Justice

Le « délit de solidarité » serait-il de retour ?

Justice

par Nolwenn Weiler

Le 27 août prochain, un citoyen français devra se présenter devant le tribunal correctionnel du Havre pour avoir établi une « fausse attestation » d’hébergement, en faveur d’une personne étrangère gravement malade et soignée au Havre. Sans cette attestation exigée par la préfecture, elle n’aurait pu déposer de demande de titre de séjour. « Ce militant associatif a donc agi, évidemment sans contrepartie, dans un souci d’humanité, par solidarité et par nécessité afin de venir en aide à une personne en détresse », notent les sections locales du Syndicat de la magistrature, du Syndicat des avocats de France, et de la Ligue des droits de l’Homme (LDH). Les trois organisations dénoncent une « criminalisation de l’entraide » et rappellent que « le législateur a clairement aboli le délit de solidarité le 31 décembre 2012 ».

L’expression « délit de solidarité », lancée par ses opposants, fait référence à l’article L. 622-1 du code de l’entrée et du séjour des étrangers et du droit d’asile. Puni de cinq ans d’emprisonnement et d’une amende de 30 000 euros, ce délit permet de poursuivre « toute personne qui aura, par aide directe ou indirecte, facilité ou tenté de faciliter l’entrée, la circulation ou le séjour irrégulier d’un étranger en France ». En vigueur depuis 1945, l’article a beaucoup fait parler de lui après l’élection de Nicolas Sarkozy en 2007. Il a été utilisé par des policiers et des magistrats pour intimider les bénévoles venant en aide aux sans-papiers.
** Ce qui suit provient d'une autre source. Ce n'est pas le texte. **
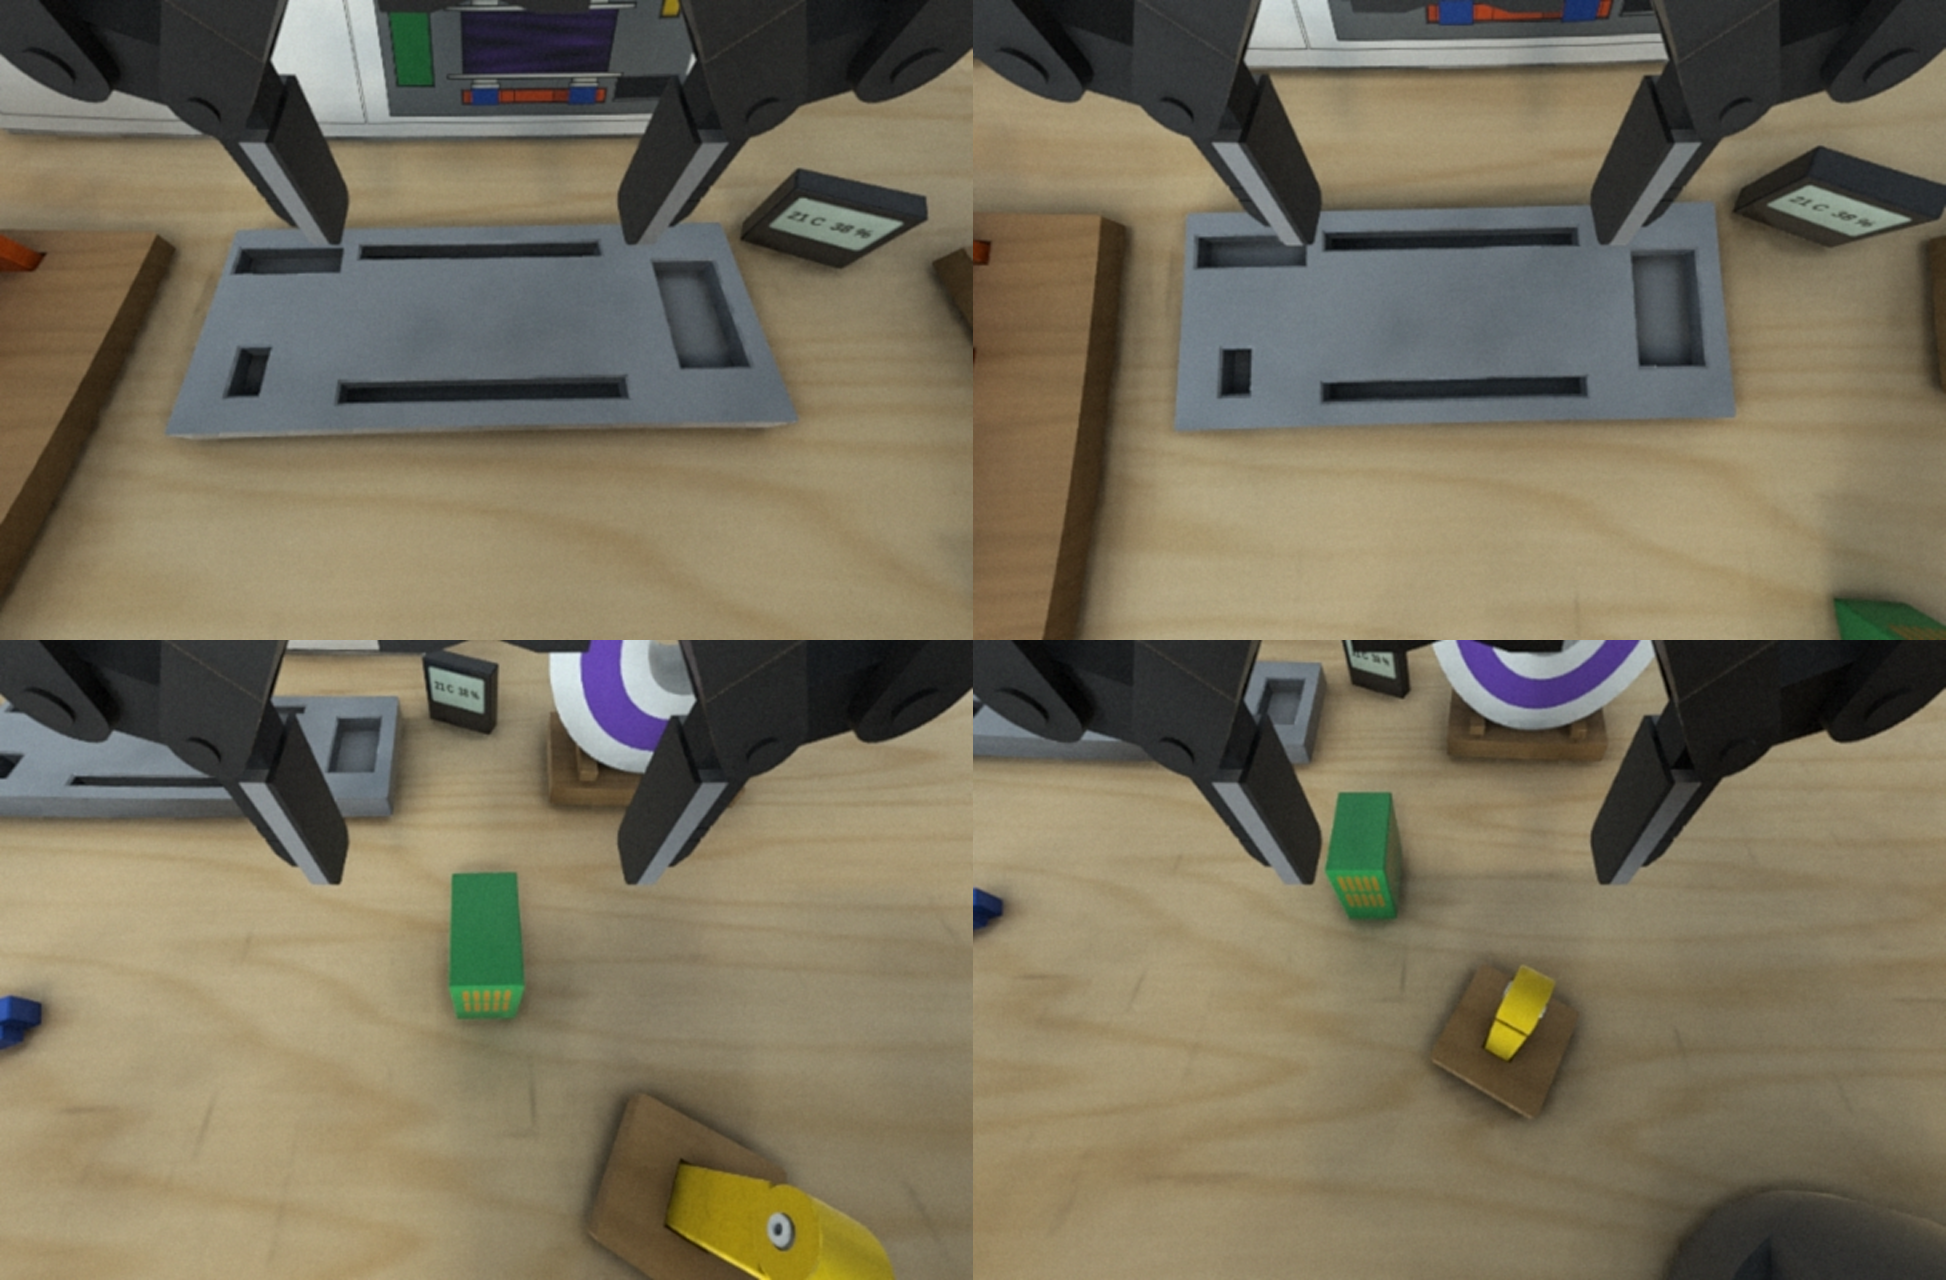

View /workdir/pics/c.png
La suppression de ce « délit de solidarité », vigoureusement dénoncé par le secteur associatif, faisait partie des promesses socialistes. Le 31 décembre 2012, une loi a modifié le délit d’aide au séjour irrégulier pour en exclure les actions humanitaires et désintéressées. De façon à pouvoir poursuivre les passeurs, mais pas les bénévoles et citoyens agissant par simple solidarité. La convocation du Havre semble revenir sur cette abrogation.

En réaction à cette convocation, des militants de la LDH envisagent d’envoyer une lettre ouverte au procureur du Havre, dans laquelle ils se déclareraient tous « coupables » d’avoir réalisé de telles attestations d’hébergement pour des personnes en situation irrégulière.